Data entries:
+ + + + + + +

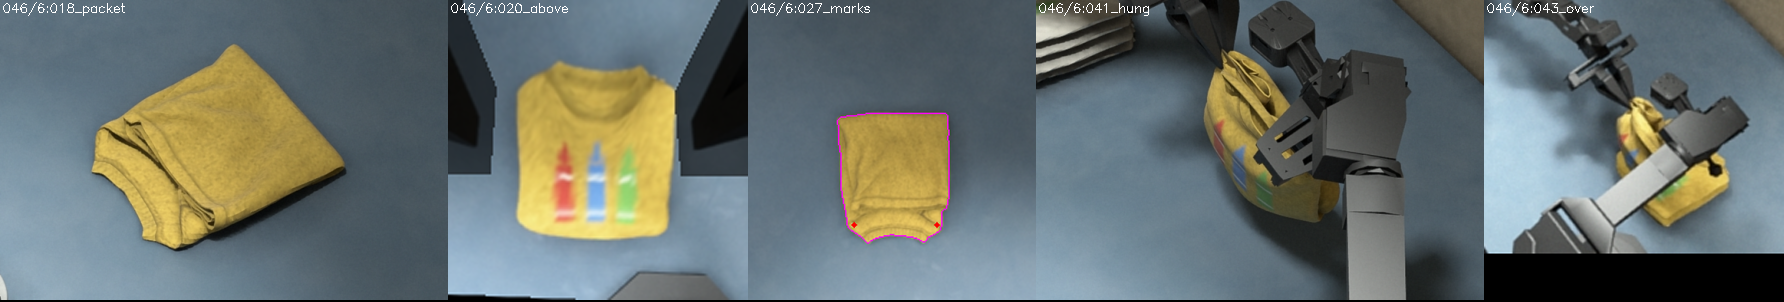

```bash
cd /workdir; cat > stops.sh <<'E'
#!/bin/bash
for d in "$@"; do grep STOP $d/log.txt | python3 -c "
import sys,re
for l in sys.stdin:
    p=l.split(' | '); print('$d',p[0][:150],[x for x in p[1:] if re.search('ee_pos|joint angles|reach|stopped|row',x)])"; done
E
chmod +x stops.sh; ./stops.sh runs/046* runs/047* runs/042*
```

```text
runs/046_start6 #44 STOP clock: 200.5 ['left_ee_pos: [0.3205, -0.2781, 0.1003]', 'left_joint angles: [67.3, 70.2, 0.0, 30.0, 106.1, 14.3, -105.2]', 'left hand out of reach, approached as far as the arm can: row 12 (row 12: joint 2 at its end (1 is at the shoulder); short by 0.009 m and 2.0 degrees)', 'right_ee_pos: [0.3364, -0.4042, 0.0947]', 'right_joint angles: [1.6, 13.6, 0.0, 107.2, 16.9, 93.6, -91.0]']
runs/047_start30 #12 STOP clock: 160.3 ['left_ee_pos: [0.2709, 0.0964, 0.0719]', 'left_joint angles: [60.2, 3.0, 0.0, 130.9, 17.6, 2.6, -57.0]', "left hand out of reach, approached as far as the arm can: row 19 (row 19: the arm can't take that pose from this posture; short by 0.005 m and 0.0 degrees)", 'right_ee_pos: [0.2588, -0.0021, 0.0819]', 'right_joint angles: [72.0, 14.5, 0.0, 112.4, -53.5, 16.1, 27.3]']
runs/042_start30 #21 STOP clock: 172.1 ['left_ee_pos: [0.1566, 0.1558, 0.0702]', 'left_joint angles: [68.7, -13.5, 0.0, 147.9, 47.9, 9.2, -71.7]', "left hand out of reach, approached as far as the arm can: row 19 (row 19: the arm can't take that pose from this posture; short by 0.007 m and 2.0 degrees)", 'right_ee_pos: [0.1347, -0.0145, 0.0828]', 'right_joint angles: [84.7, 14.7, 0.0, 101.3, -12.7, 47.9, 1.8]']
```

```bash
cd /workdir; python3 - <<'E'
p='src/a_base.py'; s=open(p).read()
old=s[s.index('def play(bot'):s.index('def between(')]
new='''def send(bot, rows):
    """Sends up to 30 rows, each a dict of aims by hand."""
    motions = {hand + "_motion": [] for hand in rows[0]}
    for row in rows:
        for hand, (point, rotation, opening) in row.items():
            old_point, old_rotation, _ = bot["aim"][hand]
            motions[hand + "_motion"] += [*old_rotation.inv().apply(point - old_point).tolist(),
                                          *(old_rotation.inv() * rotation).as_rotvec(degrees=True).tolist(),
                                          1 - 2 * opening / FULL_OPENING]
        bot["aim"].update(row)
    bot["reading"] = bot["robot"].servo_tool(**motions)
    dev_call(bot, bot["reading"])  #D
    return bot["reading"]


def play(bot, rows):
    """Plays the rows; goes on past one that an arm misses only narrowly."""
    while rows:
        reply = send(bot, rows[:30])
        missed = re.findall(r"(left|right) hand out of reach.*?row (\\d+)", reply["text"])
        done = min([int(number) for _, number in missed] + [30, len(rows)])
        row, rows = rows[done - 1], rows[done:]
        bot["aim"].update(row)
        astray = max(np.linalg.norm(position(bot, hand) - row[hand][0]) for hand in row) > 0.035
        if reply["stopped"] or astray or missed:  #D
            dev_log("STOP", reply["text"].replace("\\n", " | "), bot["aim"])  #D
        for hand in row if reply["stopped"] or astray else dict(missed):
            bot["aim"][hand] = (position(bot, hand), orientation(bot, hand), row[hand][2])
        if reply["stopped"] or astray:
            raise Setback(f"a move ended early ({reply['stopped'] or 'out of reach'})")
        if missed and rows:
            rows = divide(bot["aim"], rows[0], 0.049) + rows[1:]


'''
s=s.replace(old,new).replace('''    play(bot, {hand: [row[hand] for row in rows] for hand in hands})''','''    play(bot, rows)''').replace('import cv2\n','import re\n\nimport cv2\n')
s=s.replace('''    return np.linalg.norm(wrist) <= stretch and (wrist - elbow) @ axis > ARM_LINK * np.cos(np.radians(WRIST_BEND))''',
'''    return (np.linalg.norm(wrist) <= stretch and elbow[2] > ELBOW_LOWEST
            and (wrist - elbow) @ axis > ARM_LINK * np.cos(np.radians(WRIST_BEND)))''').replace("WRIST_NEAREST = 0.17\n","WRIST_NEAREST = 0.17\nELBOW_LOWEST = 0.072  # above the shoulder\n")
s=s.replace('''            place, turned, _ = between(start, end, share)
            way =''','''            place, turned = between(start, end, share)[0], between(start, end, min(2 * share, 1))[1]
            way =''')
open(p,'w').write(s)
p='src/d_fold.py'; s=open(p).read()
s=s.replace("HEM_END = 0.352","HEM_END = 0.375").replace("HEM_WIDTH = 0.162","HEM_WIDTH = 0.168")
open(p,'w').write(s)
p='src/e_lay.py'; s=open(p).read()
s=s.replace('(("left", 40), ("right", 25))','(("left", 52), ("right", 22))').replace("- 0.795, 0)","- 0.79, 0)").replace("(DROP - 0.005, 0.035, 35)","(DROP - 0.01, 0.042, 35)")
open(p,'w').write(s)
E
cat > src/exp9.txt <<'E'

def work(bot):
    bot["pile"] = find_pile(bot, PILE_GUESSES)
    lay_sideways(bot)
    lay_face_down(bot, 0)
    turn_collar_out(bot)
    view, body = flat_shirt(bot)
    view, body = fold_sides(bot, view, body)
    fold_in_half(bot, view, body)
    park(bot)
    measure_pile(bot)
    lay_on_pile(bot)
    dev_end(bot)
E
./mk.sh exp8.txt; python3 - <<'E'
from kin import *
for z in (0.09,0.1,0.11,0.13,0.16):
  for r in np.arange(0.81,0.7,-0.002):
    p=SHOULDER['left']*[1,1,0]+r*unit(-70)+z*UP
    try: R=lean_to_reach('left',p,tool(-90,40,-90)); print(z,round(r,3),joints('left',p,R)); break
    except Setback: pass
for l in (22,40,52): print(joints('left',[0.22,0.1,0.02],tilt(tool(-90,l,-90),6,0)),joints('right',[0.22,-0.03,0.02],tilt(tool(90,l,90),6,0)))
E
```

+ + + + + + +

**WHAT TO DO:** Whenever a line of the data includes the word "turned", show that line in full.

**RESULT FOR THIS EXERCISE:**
s=s.replace('''            place, turned, _ = between(start, end, share)
            way =''','''            place, turned = between(start, end, share)[0], between(start, end, min(2 * share, 1))[1]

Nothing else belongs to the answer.